One of the two shocks is the crisis in the energy resources market, marked by a significant increase in prices for gas and fuel imports. The second factor is the escalation of the geopolitical situation in the region, namely the military conflict in Ukraine. Octavian Armașu said that in order to mitigate the effects of these shocks, the NBM responded by selling on the local foreign exchange market amounts needed to limit excessive exchange rate volatility, meet the demand for foreign currency and maintain Moldova’s macro-financial stability. Between November 2021 and March 2022, the NBM intervened with net sales of $712.1 million.

“The armed conflict started by the Russian Federation against Ukraine has caused a stir in the local foreign exchange market, which was already operating in conditions of net foreign exchange demand.

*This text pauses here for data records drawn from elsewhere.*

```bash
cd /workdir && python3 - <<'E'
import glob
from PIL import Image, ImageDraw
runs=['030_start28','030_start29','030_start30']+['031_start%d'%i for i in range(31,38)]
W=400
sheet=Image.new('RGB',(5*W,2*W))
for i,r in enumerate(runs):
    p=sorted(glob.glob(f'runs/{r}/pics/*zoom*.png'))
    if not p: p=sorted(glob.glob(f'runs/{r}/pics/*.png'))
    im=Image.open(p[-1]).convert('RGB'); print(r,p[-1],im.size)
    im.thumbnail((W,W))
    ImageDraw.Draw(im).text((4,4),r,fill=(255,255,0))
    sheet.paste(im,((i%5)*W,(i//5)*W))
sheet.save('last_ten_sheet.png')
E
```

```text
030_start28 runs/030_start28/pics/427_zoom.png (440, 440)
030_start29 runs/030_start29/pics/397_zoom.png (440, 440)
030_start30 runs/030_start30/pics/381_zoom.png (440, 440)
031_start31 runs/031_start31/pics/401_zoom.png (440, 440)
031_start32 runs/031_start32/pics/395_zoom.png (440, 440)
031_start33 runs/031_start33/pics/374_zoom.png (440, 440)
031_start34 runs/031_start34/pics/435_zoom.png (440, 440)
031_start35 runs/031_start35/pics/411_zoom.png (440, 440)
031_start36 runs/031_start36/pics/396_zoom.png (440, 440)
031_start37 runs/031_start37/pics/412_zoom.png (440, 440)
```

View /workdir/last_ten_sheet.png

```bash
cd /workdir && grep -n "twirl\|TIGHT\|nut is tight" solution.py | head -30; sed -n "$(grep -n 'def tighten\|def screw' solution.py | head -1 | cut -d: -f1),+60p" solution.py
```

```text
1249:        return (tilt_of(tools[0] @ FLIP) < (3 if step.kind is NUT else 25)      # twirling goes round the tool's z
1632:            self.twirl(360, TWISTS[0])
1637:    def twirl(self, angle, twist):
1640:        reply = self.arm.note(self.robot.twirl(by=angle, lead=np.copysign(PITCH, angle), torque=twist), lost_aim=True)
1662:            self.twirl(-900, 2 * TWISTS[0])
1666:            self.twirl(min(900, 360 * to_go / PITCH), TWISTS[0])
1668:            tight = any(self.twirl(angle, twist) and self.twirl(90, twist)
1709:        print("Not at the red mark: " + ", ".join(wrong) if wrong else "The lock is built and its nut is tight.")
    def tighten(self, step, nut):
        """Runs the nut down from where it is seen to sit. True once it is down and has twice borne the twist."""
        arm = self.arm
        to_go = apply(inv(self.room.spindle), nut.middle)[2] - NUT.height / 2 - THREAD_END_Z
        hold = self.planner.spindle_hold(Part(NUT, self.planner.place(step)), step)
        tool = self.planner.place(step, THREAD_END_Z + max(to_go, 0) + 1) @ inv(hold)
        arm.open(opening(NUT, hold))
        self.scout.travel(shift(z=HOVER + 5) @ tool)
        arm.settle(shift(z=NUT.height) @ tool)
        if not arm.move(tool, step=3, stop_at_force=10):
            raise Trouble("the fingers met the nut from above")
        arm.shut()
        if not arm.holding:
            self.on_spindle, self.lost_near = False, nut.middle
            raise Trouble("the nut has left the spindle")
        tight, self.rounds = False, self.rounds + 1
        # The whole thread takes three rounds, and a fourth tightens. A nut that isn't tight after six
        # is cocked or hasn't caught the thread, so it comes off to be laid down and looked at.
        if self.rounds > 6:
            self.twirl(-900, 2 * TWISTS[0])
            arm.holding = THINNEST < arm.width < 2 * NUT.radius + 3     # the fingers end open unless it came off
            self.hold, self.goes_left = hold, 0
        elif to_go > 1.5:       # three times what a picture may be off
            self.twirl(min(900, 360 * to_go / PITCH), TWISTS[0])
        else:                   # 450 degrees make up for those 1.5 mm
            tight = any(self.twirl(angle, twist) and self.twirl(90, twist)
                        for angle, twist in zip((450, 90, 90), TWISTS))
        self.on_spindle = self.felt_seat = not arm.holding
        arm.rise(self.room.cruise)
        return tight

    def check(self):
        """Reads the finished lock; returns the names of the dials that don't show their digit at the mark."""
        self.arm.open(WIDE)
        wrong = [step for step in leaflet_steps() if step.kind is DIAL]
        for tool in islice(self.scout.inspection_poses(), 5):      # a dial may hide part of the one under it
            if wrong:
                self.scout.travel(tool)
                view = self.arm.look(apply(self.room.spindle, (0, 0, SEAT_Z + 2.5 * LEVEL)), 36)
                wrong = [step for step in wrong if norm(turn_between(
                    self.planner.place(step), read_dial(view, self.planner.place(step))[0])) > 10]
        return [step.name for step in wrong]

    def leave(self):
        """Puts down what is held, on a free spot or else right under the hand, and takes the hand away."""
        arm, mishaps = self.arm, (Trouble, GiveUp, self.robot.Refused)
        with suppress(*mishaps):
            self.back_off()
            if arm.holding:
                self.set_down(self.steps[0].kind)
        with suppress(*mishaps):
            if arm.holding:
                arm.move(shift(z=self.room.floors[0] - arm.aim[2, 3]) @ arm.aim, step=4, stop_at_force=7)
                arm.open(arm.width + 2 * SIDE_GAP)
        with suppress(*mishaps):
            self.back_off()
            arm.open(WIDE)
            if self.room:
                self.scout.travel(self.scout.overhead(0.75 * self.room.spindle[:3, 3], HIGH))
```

The agitation lasted 23 calendar days, from February 24, 2022 to March 18, 2022. During this period, the foreign exchange deficit widened 6.5 times compared to the deficit recorded for 23 calendar days before the Russian invasion of Ukraine, i.e. in the first 23 days of February. Thus, the need for intervention to calm the market by not admitting a strong volatility of the leu exchange rate has increased, with the resilience of foreign exchange reserves allowing this”, explained the central bank president.

Armașu stated that official reserve assets continue to exceed the thresholds of adequacy indicators applied in international practice. Coverage for future imports is at 4.8 months. “The minimum threshold is three months. Once again, I insist that we have sufficient reserves in our official assets. In the case of the war in Ukraine, there is a high probability that part of the official reserve assets will be recovered as a result of the processes specific to the post-crisis periods, i.e. the de-dollarization of deposits and savings. In other words, the citizens will return to the market to sell currency and receive more lei”, he noted.

Commenting on Armașu’s speech, Deputy Speaker Vlad Batrîncea (Communists&Socialists) declared that the central bank’s intervention boiled down to “sterilizing the money supply, nearly quadrupling the lending rate, suppresing the remaining businesses”. According to him, the NBM only protects the interests of commercial banks.